In turn, the deputy director of the Caucasus Institute, Sergei Minasyan, expressed doubts about the viability of the idea itself, recalling that at one time the Turkish minister for EU affairs, Mevlüt Çavuşoğlu, tried to create a similar subcommittee, but it shut down within a few years because the Armenians took no part in its work.  It is possible that the new subcommittee will suffer the same fate.

In a similar vein, when and if PACE discusses «the conflict in Crimea,» it is not clear what there will be to say – that region is a constituent part of the Russian Federation, and any attempts to exert external influence there without Moscow’s consent (which, as we know, is no longer involved in PACE’s work) cannot be seen as anything other than interference in Russia’s internal affairs.  Suffice it to recall the failed attempt by an OSCE mission to force its way into Crimea with obviously dubious objectives, in early March, ten days before the referendum vote on the peninsula.  According to Jean-Claude Mignon, who reported to the Council of Europe about the status of Ukraine’s commitments, the work of the new PACE subcommittee on frozen conflicts should be consistent with OSCE’s experience in this area.  It would be unfortunate if the «inter-parliamentary cooperation» occurring under the aegis of PACE and its new committee knowingly took the low road …

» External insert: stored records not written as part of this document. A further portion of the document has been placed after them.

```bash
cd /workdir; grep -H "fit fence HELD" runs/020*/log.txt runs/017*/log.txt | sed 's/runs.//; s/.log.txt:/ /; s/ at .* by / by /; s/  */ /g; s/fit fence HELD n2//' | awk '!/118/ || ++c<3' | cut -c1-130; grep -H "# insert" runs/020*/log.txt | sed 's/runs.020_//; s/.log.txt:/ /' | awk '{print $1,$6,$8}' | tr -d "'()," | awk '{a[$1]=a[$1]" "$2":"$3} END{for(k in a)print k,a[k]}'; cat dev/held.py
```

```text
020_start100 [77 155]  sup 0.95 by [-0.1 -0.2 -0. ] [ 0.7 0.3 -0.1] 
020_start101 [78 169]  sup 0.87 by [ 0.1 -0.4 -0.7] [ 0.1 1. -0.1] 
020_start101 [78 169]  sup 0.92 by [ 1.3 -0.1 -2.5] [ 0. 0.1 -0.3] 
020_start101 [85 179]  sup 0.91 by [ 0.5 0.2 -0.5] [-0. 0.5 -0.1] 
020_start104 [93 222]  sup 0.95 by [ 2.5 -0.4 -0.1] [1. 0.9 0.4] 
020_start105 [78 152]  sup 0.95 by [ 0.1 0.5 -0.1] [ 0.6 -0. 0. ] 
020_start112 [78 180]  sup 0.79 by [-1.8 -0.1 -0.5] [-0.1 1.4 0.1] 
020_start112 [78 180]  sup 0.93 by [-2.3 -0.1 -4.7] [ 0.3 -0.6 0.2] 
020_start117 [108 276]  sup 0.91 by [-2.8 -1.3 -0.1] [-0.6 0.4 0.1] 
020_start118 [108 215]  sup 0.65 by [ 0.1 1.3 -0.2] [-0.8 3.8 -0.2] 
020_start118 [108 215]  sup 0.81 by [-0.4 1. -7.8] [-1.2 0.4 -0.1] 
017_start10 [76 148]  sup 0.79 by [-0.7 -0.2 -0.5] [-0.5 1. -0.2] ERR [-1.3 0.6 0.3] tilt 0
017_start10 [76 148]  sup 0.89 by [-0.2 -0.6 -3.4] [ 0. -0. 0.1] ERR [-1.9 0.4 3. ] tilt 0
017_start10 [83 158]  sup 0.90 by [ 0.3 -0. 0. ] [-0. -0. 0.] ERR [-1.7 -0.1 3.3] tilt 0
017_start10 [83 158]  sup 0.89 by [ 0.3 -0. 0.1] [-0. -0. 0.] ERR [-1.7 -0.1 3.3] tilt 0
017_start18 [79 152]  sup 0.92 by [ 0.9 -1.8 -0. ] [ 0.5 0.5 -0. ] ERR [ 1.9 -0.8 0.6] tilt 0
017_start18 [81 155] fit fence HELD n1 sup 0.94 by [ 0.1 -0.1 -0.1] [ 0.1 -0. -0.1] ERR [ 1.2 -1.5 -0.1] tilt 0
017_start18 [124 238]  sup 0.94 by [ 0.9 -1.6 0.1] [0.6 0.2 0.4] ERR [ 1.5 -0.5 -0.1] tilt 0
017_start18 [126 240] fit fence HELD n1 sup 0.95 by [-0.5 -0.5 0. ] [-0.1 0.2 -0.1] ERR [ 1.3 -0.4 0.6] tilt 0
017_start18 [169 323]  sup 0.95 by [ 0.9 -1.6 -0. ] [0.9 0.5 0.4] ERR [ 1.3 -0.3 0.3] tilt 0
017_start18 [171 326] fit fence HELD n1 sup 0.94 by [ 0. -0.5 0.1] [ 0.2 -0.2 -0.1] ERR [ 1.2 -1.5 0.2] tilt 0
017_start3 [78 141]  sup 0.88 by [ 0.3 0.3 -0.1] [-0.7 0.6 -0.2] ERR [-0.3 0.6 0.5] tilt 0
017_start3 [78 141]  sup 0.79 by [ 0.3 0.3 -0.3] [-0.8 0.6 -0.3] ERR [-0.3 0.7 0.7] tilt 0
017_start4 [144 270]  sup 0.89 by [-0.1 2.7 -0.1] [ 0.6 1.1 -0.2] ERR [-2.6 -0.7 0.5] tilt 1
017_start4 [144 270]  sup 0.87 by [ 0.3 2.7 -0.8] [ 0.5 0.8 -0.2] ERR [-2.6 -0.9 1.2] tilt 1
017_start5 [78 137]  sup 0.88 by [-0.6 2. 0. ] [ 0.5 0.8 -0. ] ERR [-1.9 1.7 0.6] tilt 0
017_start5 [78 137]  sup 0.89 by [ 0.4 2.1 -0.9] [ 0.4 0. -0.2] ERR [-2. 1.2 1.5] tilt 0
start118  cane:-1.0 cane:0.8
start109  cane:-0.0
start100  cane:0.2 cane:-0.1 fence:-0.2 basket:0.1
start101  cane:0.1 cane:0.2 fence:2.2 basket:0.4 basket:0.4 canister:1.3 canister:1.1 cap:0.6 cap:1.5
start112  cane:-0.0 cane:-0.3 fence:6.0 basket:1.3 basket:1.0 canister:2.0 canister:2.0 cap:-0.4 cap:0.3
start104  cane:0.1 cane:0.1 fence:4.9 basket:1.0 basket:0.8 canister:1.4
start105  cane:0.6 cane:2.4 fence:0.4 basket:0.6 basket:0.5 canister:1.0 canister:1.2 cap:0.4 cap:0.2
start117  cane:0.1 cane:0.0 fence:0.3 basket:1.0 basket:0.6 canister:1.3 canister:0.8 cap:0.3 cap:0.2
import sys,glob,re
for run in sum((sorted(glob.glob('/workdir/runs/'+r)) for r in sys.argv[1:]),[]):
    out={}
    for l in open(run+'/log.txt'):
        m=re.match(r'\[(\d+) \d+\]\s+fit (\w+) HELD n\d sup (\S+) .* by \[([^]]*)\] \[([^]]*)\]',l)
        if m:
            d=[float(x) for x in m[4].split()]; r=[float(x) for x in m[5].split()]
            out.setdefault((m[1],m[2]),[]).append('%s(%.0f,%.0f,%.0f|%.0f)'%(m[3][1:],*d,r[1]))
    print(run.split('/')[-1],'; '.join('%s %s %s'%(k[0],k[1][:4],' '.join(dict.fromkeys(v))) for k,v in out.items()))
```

And the additional involvement of any of PACE’s entities in the conflict in the Donbass could have a positive impact only if it adheres to the spirit and the letter of the Minsk agreement, fully taking into account the position of the power structures in the DPR and the LPR.  Should that occur, the instruments of parliamentary diplomacy could help to unify the parties’ positions and encourage Kiev to officially reject militant rhetoric and actions (which, incidentally, seems unlikely at present).  

Finally, given the many problems within the Council of Europe itself (in Belgium, Spain, Great Britain, etc.), such excessive attention to post-Soviet conflicts seems out of proportion, and in addition may have any number of causes and repercussions.  There is a real question as to whether European institutions sincerely wish to pursue a constructive path: otherwise PACE would not have remained indifferent to the blockade of Transnistria, which has lasted for many years and has now become extremely punitive.  At the same time, Russia could incorporate some of Europe’s more innovative practices and strengthen her inter-parliamentary contacts with de facto state entities she does not recognize (Transnistria, Nagorno-Karabakh, northern Cyprus, and the Donetsk and Luhansk People’s Republics).  Obviously the history and civilization of all of these places, with the exception of northern Cyprus, are inseparably linked to Russia, and none need to be in the safekeeping of PACE.